The statue was put back on its feet last week and surrounded by a few of the 10,000 police officers mobilized to protect Clinton, whose trip to Turkey, Greece, Italy, Kosovo and Bulgaria is aimed at highlighting the U.S. commitment to southern Europe.

Another barometer is polling that shows far less respect for Clinton here than elsewhere on the Continent. A Nov. 8 survey by the newspaper Ethnos found that 80% of Athenians had a negative opinion of him and that 61% would rather that he skip Greece on this tour.

“It’s a matter of philotimo,” said Athens lawyer Alexandros Lykourezos, using a word for inner pride that people say is too intrinsically Greek to translate accurately. “We don’t like to be insulted, provoked or wounded.
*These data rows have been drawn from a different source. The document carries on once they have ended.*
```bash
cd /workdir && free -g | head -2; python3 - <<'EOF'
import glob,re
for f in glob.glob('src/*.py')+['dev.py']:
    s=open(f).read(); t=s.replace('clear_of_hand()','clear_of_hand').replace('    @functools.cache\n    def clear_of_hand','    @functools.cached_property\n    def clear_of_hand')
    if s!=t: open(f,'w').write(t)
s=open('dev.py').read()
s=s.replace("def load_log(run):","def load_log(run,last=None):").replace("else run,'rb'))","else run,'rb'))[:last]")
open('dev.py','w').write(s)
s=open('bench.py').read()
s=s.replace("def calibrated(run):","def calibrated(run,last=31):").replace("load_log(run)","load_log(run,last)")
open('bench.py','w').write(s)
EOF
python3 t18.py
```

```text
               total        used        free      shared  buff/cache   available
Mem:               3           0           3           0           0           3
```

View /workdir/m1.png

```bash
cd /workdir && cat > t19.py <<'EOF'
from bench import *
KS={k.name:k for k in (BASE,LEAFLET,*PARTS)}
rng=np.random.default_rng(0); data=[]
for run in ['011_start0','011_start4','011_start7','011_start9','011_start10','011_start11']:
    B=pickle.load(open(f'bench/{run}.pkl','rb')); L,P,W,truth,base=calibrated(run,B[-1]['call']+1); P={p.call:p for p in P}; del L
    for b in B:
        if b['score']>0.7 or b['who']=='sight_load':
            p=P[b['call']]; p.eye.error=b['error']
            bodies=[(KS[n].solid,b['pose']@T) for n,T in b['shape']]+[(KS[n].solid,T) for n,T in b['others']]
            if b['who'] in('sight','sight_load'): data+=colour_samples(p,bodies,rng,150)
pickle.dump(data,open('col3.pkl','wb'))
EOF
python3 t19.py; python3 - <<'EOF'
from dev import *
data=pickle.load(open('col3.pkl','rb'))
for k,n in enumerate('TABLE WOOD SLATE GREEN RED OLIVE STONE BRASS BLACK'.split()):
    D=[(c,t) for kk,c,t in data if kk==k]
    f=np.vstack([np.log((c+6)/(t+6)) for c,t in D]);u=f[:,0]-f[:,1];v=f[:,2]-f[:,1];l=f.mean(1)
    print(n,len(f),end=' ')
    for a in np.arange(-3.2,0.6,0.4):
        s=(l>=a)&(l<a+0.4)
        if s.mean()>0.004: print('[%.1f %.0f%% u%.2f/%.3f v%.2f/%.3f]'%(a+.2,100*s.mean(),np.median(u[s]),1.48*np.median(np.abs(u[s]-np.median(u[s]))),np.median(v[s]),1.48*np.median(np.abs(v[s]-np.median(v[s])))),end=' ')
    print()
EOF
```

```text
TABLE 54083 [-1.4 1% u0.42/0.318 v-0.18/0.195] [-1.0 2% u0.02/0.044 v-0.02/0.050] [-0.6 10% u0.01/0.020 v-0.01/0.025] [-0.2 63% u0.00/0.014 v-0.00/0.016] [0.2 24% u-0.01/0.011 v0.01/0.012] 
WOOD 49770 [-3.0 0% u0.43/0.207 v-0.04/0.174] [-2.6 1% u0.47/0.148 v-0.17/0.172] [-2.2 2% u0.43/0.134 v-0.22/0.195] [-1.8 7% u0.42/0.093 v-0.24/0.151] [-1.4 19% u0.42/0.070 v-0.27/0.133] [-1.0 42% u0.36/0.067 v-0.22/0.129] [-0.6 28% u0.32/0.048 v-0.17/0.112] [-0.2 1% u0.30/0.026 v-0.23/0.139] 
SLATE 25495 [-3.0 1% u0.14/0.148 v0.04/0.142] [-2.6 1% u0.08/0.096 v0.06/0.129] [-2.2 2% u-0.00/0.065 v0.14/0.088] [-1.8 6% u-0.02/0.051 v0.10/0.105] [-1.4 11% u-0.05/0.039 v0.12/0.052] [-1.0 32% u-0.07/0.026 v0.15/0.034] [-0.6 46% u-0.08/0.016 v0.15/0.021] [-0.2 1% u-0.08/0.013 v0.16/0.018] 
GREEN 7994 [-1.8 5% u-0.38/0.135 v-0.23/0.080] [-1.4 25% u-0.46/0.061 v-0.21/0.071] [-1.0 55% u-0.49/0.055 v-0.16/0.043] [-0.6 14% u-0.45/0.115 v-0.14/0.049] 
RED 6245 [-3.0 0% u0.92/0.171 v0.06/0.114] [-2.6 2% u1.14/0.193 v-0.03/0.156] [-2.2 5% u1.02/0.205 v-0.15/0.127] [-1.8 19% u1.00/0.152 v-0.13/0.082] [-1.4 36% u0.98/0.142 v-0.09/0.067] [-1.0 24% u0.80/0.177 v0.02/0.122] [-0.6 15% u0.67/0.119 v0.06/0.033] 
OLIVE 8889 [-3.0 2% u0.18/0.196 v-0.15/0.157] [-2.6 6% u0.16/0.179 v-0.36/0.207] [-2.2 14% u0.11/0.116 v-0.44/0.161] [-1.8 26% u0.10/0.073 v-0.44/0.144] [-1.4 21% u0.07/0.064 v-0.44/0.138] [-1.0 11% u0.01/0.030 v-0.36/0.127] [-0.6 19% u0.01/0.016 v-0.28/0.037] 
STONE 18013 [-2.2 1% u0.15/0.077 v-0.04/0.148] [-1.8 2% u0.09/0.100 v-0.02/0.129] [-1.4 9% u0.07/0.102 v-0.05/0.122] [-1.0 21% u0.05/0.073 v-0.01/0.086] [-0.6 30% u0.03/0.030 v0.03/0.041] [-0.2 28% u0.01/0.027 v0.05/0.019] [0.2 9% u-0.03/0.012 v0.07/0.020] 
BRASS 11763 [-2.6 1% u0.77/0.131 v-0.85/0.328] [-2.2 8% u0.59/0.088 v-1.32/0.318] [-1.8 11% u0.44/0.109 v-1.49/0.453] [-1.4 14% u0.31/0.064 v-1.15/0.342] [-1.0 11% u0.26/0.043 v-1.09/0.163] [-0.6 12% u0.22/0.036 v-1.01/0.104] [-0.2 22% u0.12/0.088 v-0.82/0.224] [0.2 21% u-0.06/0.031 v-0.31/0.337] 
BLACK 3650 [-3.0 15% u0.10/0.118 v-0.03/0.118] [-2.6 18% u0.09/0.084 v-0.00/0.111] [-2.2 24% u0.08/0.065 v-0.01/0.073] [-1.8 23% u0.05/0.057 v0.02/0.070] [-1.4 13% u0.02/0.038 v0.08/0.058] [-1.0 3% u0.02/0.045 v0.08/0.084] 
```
To some people, Clinton’s visit is such an insult.”

“This is a reaction to the bombing and the feeling that we’ve always been betrayed by U.S. policy,” he added. “But it’s also the fault of our governments, which have cultivated the idea that we cannot promote our interests unless we play the obedient ally.”

Advertisement

Rejecting such criticism, U.S. and Greek officials have championed the visit as a chance to bolster their ties and improve the climate for settling Greece’s many disputes with Turkey, where Clinton has been since Sunday.

“We are living in an independent Greece, a strong Greece,” Prime Minister Costas Simitis said this week. “We don’t need patrons or godfathers.”

Originally, Simitis had pledged to keep protesters away from Clinton, then he reneged under pressure from a Communist-led coalition of leftist parties whose support his governing Socialists are seeking in parliamentary elections next spring.

By threatening to call off the scheduled Nov. 13-15 trip, U.S. officials got Simitis to agree to postpone it by nearly a week, shorten it from 2 1/2 days to 22 hours and restore a promised security cordon aimed at keeping protesters out of Clinton’s sight and earshot.

Communists have vowed to try to break through police lines this evening and reach the fortress-like U.S. Embassy, even though Clinton will be elsewhere--at a state dinner in the presidential palace and a hotel on the opposite side of the capital.

The leftist parties’ pressure and the government’s waffling brought a torrent of criticism from moderate Greeks. Some commentators recalled the ancient code that a Greek must welcome an enemy into his village and refrain from killing him until after he leaves.

Advertisement

“The debacle of Clinton’s visit has already tarnished the country’s image,” said Gregory A. Maniatis, the publisher of Odyssey magazine, which covers Greece and the Greek diaspora. “Can we do nothing right? . . . Clinton was willing to lend us his ear--something for which lobbyists pay millions--and we, doing our best Mike Tyson imitation, bit it.”